Usar la sangre de los supervivientes para tratar el COVID-19 sigue siendo polémico: EEUU acaba de aprobarlo y esto es lo que sabemos

Ayer por la noche, Donald Trump convocó a los medios para "un anuncio verdaderamente histórico" que iba a "reducir un 35% la mortalidad del virus". Se trataba de la aprobación, por parte de la agencia estadounidense del medicamento, del uso de plasma sanguíneo de pacientes recuperados de COVID-19 como tratamiento de "uso de emergencia".

En las últimas semanas, mientras la FDA se mostraba muy reticente a autorizar el llamado "plasma convaleciente", Trump acusaba a la agencia de retrasar vacunas y tratamientos por "razones políticas". Acaba así el vodevil político, pero el debate médico no ha hecho más que empezar. ¿Qué sabemos del tratamiento basado en plasma sanguíneo?

El "plasma convaleciente", en dos minutos

Hush Naidoo

Una enfermedad potencialmente mortal para la que no disponemos de vacunas ni tratamientos.
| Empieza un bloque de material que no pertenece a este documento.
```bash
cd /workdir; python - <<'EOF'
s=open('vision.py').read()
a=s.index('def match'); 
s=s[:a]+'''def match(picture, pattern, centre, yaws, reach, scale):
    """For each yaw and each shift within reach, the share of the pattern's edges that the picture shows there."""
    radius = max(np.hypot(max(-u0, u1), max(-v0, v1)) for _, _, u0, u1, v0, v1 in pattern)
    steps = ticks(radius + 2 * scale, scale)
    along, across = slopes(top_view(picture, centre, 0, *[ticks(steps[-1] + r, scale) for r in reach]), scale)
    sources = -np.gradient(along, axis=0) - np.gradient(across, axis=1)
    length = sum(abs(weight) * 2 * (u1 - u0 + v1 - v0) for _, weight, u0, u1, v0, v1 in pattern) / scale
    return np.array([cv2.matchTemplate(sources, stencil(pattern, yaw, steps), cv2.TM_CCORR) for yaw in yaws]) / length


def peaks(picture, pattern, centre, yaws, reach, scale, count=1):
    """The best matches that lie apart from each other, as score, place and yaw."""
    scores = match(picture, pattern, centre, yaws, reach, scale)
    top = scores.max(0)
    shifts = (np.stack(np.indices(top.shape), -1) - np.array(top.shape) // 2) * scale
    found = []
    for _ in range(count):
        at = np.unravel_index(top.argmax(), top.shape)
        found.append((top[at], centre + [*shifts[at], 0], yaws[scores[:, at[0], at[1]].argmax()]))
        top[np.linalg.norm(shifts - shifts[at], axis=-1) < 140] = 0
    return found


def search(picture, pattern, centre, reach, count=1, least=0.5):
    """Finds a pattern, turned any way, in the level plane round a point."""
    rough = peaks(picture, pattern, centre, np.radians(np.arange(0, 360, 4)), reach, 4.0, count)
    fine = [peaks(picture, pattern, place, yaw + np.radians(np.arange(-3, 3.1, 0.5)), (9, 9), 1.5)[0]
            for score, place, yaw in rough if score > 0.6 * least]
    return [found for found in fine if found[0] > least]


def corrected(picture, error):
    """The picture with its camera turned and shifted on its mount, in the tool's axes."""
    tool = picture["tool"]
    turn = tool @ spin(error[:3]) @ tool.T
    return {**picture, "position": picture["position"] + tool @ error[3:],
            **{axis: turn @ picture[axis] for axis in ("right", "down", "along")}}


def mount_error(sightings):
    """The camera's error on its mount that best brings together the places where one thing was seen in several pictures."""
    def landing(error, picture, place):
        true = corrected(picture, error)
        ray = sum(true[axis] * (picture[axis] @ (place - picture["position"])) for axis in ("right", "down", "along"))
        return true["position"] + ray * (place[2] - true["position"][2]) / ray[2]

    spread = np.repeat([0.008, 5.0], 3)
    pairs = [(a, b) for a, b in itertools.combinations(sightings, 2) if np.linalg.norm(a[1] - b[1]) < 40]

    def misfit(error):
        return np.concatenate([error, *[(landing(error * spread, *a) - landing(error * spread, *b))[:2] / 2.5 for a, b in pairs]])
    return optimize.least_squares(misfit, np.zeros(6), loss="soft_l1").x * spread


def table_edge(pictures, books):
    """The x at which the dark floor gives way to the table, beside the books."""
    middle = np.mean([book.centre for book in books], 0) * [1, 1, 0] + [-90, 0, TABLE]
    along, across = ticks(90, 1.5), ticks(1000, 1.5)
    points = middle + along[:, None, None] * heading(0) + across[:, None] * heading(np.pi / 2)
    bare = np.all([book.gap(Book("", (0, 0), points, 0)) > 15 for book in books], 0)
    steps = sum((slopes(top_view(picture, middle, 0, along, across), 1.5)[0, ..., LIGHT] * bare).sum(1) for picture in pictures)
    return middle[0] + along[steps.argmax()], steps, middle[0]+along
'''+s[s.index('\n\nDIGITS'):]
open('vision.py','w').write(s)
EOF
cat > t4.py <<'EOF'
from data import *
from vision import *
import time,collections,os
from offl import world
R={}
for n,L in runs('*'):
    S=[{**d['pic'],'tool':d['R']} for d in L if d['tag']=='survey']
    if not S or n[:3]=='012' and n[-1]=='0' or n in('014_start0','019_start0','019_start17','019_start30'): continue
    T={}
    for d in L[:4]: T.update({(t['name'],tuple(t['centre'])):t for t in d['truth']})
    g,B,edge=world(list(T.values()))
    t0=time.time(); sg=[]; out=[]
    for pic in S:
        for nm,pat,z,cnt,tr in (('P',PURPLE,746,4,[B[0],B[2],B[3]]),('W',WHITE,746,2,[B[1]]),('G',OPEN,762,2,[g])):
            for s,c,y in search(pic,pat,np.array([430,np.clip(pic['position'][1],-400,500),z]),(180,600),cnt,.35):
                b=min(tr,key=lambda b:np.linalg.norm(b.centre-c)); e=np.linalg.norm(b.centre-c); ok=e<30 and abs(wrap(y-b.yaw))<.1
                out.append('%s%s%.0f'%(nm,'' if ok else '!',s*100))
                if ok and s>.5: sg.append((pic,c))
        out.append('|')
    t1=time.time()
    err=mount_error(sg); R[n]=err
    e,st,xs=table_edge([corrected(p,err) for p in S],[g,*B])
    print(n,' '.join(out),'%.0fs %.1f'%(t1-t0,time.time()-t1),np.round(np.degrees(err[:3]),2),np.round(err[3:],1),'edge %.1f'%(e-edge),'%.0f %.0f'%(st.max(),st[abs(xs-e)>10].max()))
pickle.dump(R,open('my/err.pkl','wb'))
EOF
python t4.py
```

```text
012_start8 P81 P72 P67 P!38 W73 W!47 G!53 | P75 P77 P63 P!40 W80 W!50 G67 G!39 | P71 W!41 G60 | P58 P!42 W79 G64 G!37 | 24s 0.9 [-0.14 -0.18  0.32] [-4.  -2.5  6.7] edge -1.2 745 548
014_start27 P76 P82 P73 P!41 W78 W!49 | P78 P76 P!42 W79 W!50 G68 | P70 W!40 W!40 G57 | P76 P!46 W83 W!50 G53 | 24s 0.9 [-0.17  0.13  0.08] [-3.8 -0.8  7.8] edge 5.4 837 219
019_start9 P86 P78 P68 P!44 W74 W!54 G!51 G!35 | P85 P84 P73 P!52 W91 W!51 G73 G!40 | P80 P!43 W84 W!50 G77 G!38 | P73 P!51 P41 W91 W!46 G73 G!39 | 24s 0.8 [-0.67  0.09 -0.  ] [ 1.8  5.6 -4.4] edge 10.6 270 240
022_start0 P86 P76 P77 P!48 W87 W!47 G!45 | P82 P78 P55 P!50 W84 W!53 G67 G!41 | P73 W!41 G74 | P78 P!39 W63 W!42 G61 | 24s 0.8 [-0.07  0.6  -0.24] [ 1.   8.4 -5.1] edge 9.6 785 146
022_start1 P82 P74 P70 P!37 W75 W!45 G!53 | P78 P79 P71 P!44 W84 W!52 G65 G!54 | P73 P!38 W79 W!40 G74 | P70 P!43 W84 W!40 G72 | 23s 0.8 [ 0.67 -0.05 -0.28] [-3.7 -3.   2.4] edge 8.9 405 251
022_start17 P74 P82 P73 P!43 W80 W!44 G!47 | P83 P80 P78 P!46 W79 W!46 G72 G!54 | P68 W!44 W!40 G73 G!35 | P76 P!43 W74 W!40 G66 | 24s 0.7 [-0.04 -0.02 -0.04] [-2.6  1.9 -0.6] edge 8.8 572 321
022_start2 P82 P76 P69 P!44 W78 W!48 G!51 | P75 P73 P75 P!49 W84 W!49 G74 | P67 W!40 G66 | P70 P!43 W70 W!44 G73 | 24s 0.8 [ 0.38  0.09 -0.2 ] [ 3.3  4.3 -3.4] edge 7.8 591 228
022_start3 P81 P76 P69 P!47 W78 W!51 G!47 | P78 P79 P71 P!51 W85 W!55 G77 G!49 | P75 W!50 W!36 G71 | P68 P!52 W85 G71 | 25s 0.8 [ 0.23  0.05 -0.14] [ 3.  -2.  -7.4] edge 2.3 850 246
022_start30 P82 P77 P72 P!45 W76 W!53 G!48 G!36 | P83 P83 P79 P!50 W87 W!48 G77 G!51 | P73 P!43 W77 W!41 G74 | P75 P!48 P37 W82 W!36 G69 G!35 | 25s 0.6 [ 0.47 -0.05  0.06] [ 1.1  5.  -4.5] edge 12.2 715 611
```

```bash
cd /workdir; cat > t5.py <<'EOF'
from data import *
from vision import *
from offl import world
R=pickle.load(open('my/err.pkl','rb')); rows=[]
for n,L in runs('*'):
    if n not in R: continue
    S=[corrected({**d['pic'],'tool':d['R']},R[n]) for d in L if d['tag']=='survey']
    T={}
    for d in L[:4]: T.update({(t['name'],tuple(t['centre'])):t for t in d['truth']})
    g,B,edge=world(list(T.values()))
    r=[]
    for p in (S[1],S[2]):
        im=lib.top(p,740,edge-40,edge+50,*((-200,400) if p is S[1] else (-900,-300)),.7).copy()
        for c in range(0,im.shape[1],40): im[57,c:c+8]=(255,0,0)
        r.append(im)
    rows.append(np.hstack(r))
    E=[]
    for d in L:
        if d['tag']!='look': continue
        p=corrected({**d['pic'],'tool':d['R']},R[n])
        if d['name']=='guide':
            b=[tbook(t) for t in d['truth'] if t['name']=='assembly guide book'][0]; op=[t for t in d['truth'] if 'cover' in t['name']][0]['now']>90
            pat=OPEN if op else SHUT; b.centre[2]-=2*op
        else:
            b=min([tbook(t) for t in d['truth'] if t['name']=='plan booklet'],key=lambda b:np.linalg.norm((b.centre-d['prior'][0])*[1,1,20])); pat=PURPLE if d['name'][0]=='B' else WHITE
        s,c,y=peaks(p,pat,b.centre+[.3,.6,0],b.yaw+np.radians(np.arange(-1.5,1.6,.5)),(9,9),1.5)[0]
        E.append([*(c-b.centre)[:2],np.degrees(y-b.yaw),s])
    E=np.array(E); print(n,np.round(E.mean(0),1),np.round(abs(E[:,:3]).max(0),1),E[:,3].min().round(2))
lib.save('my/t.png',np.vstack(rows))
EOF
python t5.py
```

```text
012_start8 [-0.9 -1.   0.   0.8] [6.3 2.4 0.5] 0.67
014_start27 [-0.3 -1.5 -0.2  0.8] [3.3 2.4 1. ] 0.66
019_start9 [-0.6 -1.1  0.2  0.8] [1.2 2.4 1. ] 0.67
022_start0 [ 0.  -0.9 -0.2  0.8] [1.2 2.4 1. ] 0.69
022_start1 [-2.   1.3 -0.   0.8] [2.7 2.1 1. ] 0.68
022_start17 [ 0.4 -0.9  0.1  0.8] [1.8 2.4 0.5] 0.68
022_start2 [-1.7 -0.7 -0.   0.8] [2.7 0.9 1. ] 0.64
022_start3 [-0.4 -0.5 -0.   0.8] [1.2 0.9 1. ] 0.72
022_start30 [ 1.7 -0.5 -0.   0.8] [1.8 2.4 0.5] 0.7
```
Ese es el problema médico que supone el coronavirus y, por eso, desde hace meses, se trabaja en decenas de enfoques terapéuticos que nos permitan ganarle tiempo a la pandemia. Uno de los más evidentes ha sido el plasma sanguíneo. Al fin y al cabo, en la medida en que las personas se recuperaban de la infección y que todo apuntaba a que se generaba inmunidad, un plasma rico en anticuerpos podía ser un elemento vital para reactivar el sistema inmunitario y permitirle luchar contra el virus.

Sin embargo, el sistema inmunitario es más complicado de lo que parece. Lo hemos visto en otras ocasiones: dependiendo de los mecanismos que resultan más efectivos para luchar contra el virus, hay veces que el plasma sanguíneo es una opción terapéutica interesante y otras, de las que hemos hablado largo y tendido estos años, sencillamente no. Como respuesta a esta intuición y a la urgencia por tener herramientas contra el COVID-19, los investigadores han puesto en marcha muchos estudios (y muy grandes).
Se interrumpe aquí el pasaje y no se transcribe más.